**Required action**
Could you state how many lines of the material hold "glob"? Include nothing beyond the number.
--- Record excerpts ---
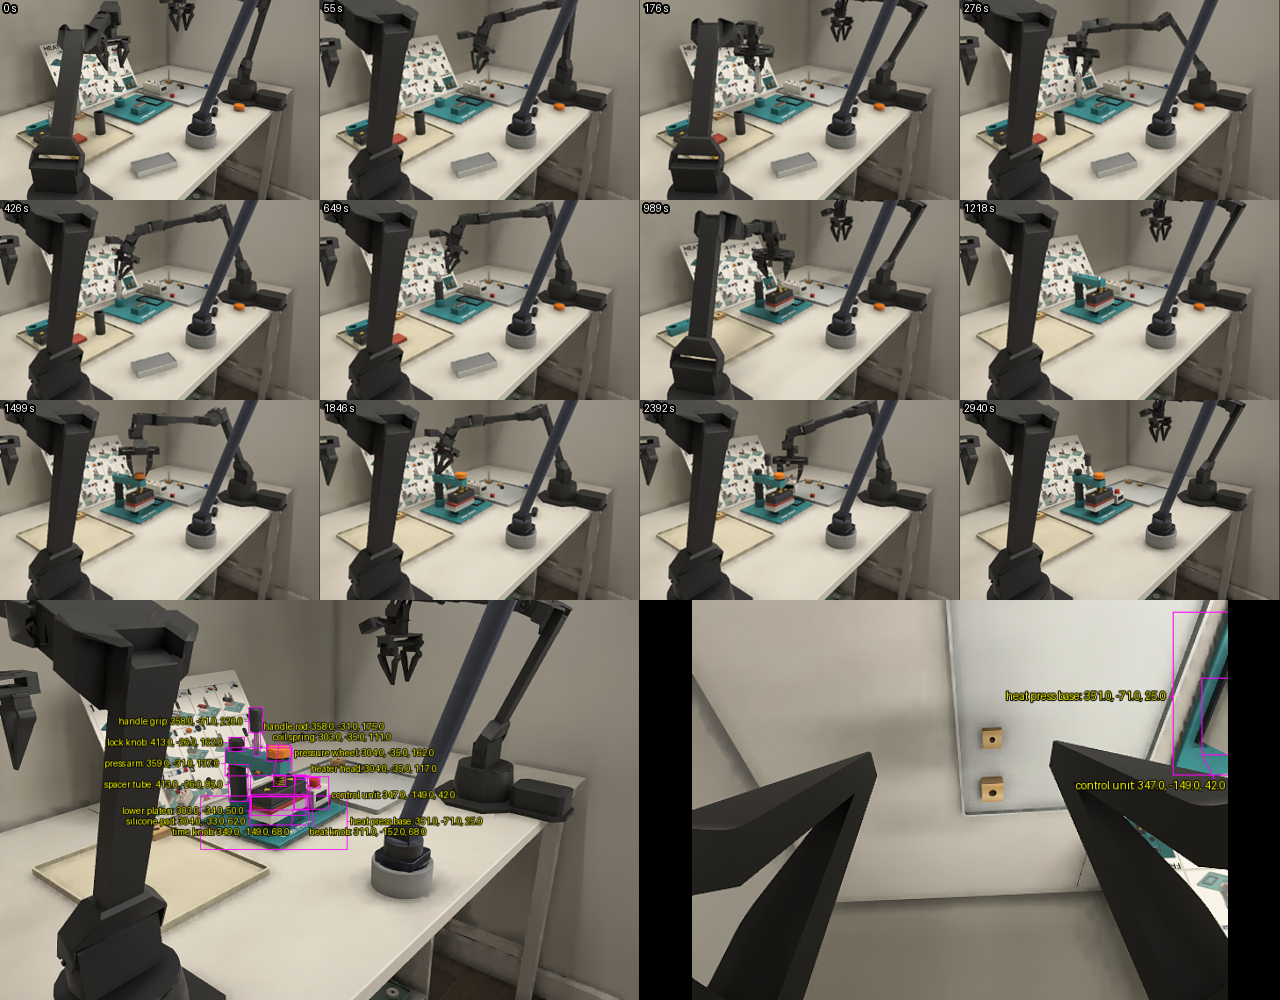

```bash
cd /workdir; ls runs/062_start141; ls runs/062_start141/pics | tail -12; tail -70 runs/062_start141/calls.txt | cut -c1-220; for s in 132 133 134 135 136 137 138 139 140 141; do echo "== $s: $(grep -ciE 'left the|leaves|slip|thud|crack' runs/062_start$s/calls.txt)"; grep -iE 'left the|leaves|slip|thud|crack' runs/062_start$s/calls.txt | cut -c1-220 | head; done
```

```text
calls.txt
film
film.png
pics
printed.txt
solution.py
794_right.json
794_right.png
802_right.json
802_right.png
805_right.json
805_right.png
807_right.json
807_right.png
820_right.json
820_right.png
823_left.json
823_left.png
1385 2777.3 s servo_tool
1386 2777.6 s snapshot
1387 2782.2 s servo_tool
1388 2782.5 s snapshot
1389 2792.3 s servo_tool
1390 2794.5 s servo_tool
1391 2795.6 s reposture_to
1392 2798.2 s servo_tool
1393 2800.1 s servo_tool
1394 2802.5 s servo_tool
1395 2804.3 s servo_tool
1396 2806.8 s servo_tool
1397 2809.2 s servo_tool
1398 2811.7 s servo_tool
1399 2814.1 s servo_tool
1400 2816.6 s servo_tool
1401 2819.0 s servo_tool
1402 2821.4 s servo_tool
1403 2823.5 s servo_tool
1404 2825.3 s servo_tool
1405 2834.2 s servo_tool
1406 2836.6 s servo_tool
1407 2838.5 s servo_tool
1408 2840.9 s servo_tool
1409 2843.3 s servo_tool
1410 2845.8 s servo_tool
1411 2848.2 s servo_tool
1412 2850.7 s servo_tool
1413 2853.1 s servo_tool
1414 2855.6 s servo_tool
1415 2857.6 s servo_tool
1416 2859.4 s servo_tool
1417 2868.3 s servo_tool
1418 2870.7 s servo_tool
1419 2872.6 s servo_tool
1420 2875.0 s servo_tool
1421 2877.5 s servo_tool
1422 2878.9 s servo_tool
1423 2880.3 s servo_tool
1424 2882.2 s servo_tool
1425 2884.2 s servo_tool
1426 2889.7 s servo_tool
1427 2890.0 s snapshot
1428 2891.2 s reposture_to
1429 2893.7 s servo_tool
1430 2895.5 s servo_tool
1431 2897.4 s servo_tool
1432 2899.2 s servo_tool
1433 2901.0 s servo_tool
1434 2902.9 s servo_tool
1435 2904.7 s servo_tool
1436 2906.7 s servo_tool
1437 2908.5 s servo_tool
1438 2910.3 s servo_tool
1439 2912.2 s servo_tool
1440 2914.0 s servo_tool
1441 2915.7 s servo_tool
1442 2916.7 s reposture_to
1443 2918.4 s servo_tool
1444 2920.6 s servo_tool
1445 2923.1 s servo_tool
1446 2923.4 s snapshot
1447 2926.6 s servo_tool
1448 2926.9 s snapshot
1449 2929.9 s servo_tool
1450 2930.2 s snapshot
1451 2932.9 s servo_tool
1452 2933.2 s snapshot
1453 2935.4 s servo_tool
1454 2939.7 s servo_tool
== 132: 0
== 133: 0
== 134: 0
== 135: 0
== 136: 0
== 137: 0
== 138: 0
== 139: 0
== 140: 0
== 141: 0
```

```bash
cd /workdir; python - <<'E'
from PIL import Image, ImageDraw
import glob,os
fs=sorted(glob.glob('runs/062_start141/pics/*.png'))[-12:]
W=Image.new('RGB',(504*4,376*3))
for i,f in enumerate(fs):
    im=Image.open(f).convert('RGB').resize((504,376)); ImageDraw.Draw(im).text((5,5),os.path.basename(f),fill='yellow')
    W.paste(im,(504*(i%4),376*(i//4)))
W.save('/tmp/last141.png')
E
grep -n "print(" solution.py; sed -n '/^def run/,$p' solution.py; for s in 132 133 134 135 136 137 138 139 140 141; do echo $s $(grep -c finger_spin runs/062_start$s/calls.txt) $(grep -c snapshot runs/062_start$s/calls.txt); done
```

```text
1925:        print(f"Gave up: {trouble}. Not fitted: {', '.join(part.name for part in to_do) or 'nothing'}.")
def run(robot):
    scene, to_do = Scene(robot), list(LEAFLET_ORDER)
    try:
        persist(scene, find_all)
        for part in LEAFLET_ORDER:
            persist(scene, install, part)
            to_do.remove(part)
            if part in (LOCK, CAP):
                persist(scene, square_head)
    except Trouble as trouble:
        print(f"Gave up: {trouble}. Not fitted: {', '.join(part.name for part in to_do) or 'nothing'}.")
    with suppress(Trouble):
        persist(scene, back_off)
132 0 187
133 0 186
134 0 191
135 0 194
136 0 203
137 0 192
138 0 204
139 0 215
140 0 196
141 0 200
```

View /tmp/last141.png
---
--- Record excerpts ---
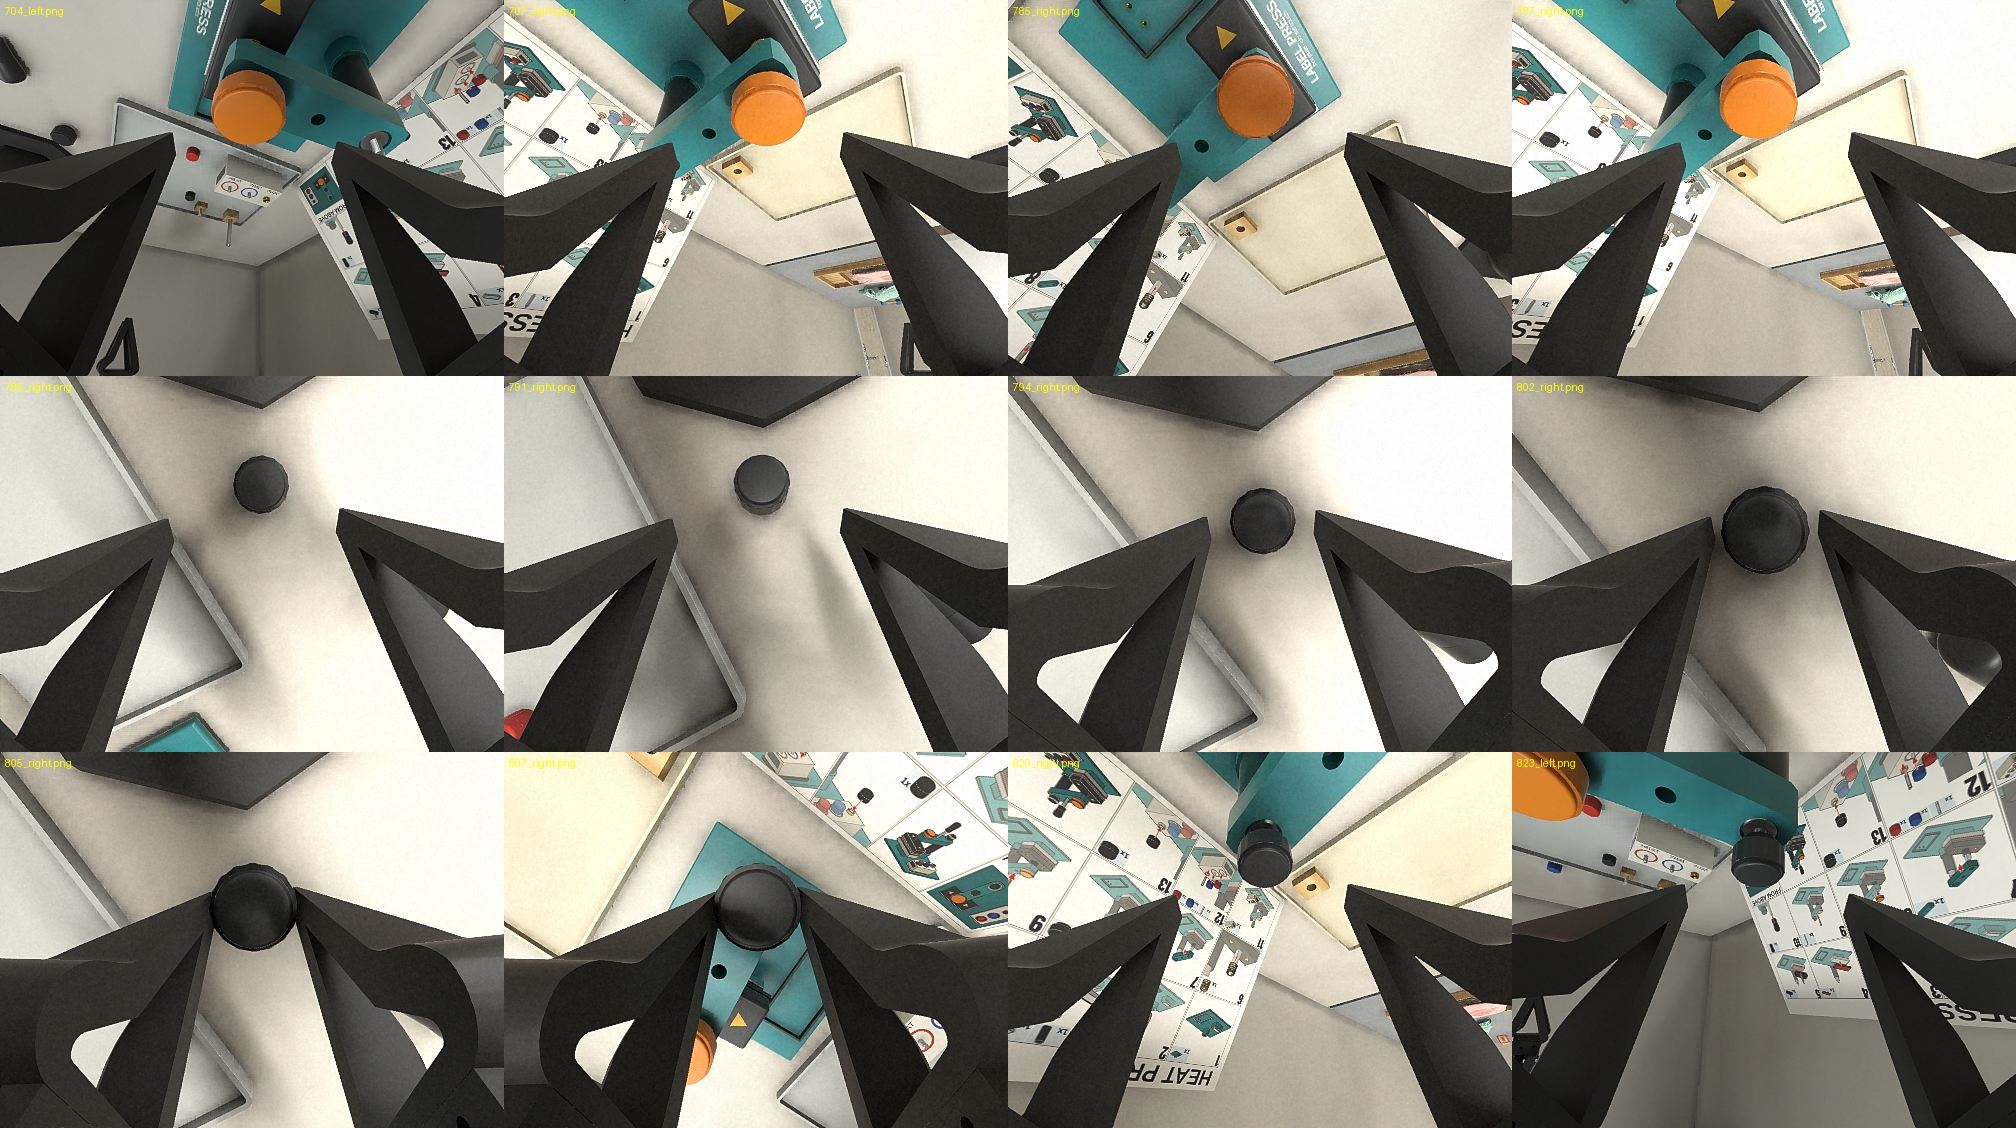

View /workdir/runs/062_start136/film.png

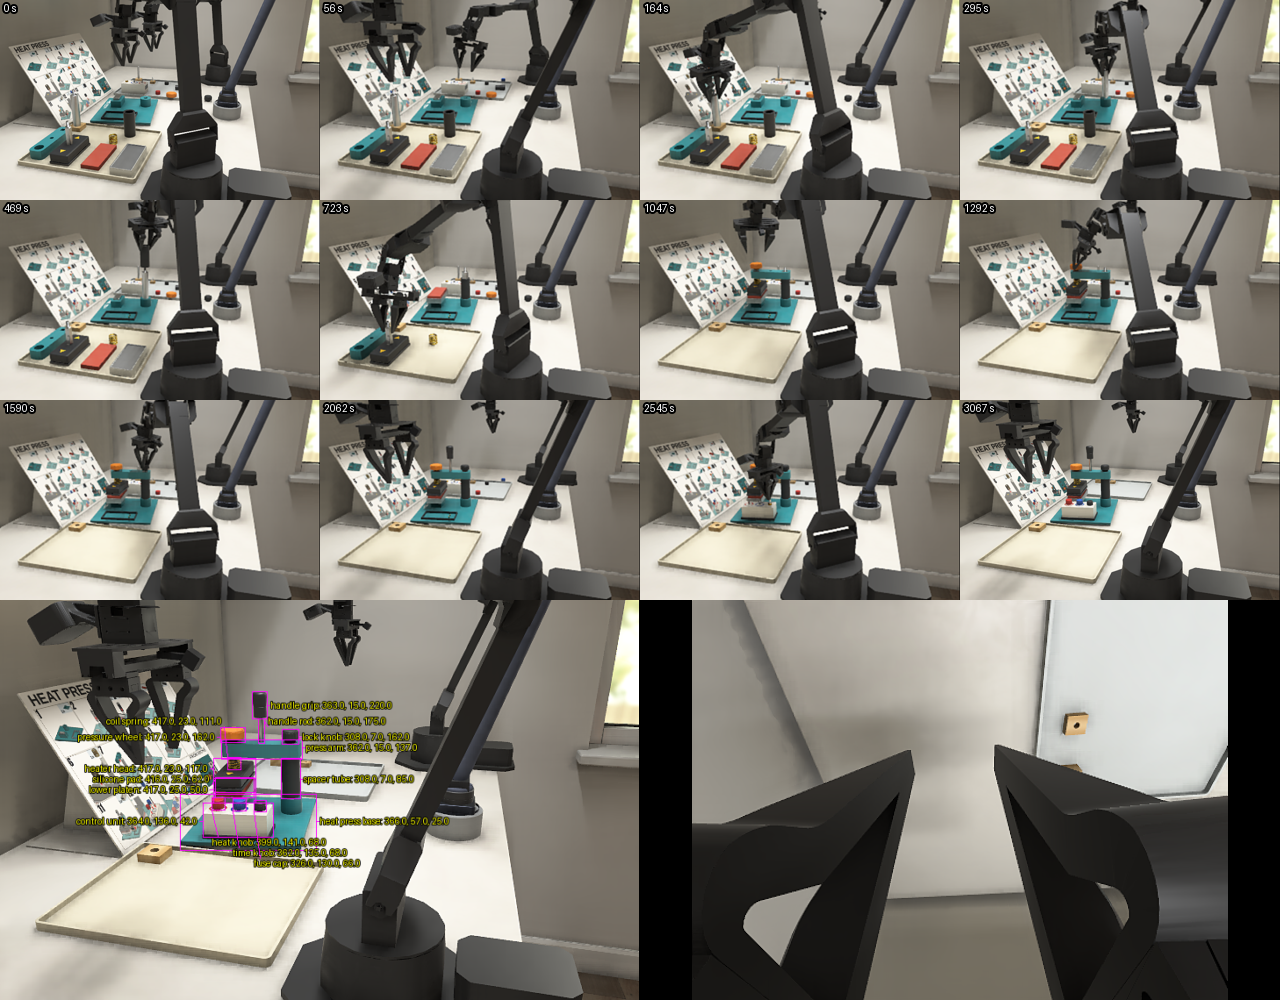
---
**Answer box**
2